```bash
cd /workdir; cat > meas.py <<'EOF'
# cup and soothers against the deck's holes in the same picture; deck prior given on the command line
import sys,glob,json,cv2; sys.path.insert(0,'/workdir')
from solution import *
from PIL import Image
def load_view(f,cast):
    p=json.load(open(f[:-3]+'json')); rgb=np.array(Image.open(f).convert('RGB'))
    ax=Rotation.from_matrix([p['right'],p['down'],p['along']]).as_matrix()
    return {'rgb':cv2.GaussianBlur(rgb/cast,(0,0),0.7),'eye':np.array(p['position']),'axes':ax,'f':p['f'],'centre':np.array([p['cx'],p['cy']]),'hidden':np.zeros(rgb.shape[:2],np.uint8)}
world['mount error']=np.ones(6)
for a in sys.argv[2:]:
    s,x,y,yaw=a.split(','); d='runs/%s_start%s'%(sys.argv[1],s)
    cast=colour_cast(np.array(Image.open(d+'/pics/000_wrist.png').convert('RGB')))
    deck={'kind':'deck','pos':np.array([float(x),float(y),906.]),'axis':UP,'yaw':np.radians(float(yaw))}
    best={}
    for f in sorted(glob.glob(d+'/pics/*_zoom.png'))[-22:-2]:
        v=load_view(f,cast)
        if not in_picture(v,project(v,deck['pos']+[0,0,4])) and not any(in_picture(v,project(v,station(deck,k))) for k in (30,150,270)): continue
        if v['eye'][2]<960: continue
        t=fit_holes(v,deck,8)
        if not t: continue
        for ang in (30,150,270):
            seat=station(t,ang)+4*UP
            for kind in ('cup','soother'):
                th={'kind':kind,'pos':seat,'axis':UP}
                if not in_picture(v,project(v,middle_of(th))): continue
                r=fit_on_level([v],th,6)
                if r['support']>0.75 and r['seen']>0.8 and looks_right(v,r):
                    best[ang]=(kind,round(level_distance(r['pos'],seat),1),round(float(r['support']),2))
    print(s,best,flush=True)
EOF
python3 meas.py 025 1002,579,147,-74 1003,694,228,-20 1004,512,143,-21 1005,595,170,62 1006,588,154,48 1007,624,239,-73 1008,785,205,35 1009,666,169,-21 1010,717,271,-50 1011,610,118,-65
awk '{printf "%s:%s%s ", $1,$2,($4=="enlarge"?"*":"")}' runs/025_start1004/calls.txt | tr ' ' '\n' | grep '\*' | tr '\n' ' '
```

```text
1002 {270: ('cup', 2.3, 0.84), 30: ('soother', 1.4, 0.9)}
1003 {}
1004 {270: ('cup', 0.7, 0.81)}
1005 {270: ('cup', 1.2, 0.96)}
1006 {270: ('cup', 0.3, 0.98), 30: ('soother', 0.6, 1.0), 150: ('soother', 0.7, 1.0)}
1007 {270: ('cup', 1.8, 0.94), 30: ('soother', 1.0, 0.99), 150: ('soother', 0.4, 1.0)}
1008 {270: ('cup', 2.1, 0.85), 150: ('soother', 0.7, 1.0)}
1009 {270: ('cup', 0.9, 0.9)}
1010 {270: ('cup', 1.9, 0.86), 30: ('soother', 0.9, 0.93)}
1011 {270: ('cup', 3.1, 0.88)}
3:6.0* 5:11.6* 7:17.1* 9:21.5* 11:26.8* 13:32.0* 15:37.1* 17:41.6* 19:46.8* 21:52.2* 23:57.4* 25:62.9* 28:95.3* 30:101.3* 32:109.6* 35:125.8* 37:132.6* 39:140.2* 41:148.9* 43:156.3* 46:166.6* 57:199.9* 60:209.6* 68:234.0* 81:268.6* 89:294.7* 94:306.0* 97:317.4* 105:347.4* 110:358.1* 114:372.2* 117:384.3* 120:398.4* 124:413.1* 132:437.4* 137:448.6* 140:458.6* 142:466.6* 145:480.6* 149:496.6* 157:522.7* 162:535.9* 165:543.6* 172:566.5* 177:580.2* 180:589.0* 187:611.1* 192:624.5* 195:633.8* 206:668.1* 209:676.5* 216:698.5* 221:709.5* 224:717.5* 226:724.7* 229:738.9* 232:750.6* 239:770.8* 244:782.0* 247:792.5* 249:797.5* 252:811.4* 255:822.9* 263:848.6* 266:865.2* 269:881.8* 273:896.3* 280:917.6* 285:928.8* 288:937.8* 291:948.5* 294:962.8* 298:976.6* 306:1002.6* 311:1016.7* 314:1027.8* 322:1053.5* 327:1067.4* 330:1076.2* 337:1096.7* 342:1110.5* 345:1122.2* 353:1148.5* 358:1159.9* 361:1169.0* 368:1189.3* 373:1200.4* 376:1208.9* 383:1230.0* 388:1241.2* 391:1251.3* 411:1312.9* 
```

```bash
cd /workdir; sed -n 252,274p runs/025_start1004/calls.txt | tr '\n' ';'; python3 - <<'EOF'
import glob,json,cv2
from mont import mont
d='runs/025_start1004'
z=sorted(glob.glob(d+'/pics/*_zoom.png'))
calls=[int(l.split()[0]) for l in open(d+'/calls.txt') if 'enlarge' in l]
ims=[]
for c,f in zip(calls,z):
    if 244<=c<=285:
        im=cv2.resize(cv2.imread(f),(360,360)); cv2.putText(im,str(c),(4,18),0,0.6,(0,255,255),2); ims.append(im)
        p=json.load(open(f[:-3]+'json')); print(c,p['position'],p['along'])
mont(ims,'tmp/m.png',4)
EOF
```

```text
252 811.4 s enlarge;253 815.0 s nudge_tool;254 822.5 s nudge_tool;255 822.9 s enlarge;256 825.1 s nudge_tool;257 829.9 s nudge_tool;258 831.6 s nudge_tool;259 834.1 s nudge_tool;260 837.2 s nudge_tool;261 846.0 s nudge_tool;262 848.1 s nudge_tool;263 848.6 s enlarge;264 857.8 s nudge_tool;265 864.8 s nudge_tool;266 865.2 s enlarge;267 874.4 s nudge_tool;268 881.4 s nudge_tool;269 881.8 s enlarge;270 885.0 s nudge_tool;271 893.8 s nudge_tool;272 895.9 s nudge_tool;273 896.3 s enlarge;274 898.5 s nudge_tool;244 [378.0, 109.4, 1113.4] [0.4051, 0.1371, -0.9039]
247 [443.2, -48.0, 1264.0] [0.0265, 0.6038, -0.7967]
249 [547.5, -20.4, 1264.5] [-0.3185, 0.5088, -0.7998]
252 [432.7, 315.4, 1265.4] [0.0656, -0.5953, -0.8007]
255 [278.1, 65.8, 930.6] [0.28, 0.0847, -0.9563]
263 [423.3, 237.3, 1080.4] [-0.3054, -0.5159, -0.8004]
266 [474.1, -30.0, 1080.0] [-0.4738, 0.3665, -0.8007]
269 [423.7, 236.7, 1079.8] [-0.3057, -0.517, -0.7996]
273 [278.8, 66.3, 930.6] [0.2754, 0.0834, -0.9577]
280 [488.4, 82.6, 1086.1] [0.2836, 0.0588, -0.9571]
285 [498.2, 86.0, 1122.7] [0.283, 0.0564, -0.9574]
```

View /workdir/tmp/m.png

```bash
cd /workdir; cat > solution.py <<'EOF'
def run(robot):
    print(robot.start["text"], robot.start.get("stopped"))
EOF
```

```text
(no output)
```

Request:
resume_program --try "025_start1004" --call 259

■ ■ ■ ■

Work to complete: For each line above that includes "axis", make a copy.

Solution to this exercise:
    deck={'kind':'deck','pos':np.array([float(x),float(y),906.]),'axis':UP,'yaw':np.radians(float(yaw))}
                th={'kind':kind,'pos':seat,'axis':UP}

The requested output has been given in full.